C’est ce que Marjorie fait quand la vie devient si étouffante qu’elle ne peut imaginer passer un autre jour sans aller se pendre dans un placard. C’est ce qu’elle a expliqué à Stanley. Elle roule jusqu’à ce qu’elle ne puisse plus rouler sans risquer de mettre la voiture dans le fossé, puis elle prend une chambre dans un motel et elle boit trois bouteilles de vin. La première pour l’amour, la deuxième pour la haine, la troisième pour la solitude. Elle avait fait ça plusieurs fois quand elle était avec Stanley, vers la fin, et à chaque fois elle était revenue avec les yeux rougis, l’air plus misérable que jamais et la colonne vertébrale remplacée par du fer à béton.

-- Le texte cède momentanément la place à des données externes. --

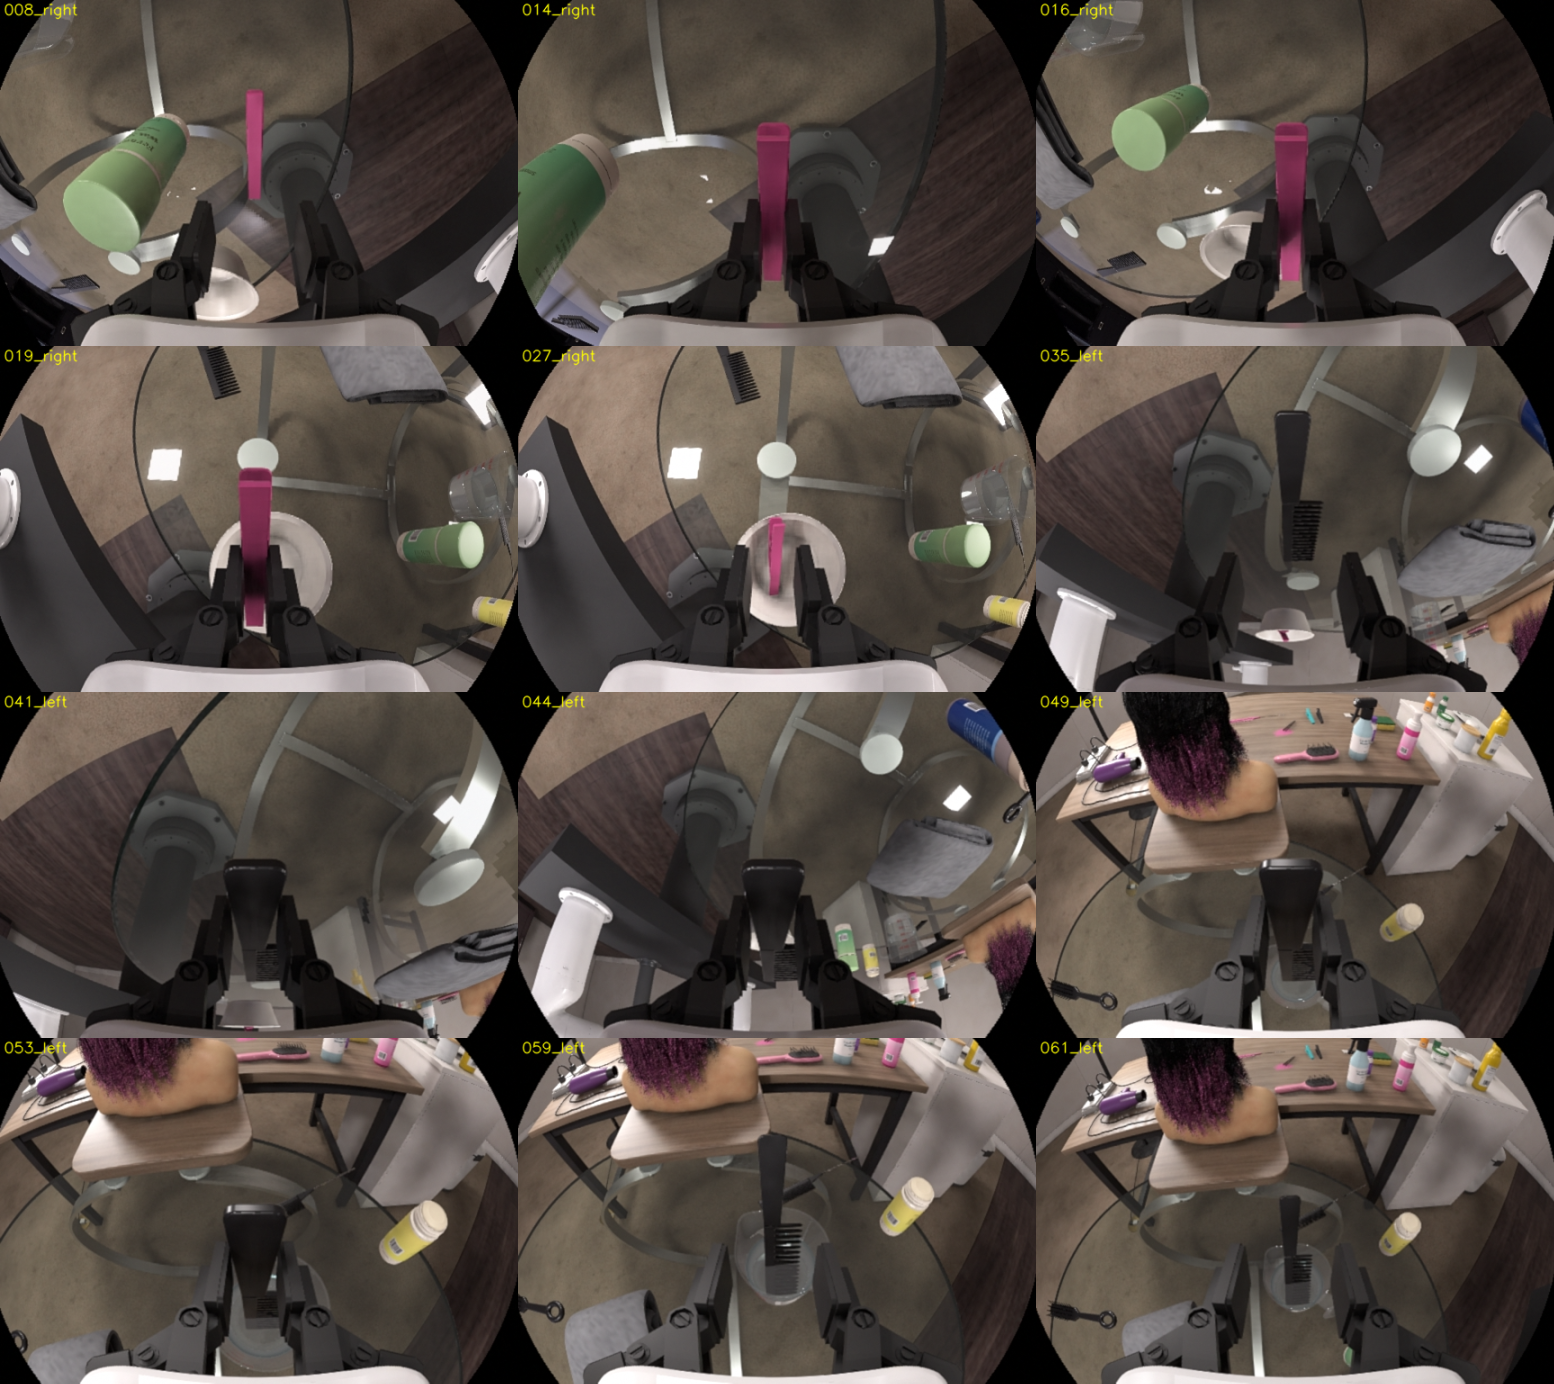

Stanley comprends ça. Bon sang, c’est un truc qu’il a fait lui aussi. Tu vis une vie que t’as jamais voulu vivre, c’est ce qu’on fait tous. Parfois la forêt devient trop dense, et t’as besoin d’éclaircir les sous-bois. C’est pour ça que Stanley était parti en stop pour Montréal à sa démobilisation. C’est ça qui l’a amené à Denver, où il rencontré Marjorie.
- Pourquoi le ranch de Parker ? dit-elle
Elle connaît Tom Parker. Tout le monde en ville connaît Tom Parker, et sait où il habite. C’est presque une légende. Alors qu’il était encore adolescent Parker s’était joint à la traque de Pancho Villa avec le 13e régiment de Cavalerie, et après cela il fut l’un de ceux qui entendirent les appels à l’honneur lancés par le prédicateur militant Theodore Roosevelt pour la reformation du régiment des Rough Riders pendant la Première Guerre mondiale. Le président Wilson rejeta la requête de Roosevelt au sujet de la formation d’un nouveau régiment d’engagés volontaires, mais Parker s’engagea tout de même dans le 2e régiment de Cavalerie. Puis à Saint-Mihiel il vit de ses propres yeux ce qu’une mitrailleuse pouvait faire à un cheval, quelle que soit la noblesse avec laquelle vous le montiez. Ce fut une leçon qu’il vit se répéter tout au long de sa traversée de la forêt d’Argonne.
Ce fut la dernière fois qu’il monta à cheval pour le compte de quelqu’un d’autre que lui-même. Certains prétendent qu’il devint l’un des ranchers les plus riches du Colorado en utilisant ses talents de cavalier chèrement acquis pour pousser à la ruine autant de membres de l’Association des Éleveurs du Wyoming qu’il le put. Et puis sa Clara décéda et il a aujourd’hui vendu l’essentiel de son bétail. Il ne lui reste plus grand-chose à faire sinon à passer son temps à éconduire les visteurs et raconter des histoires de 1918 à son ouvrier noir.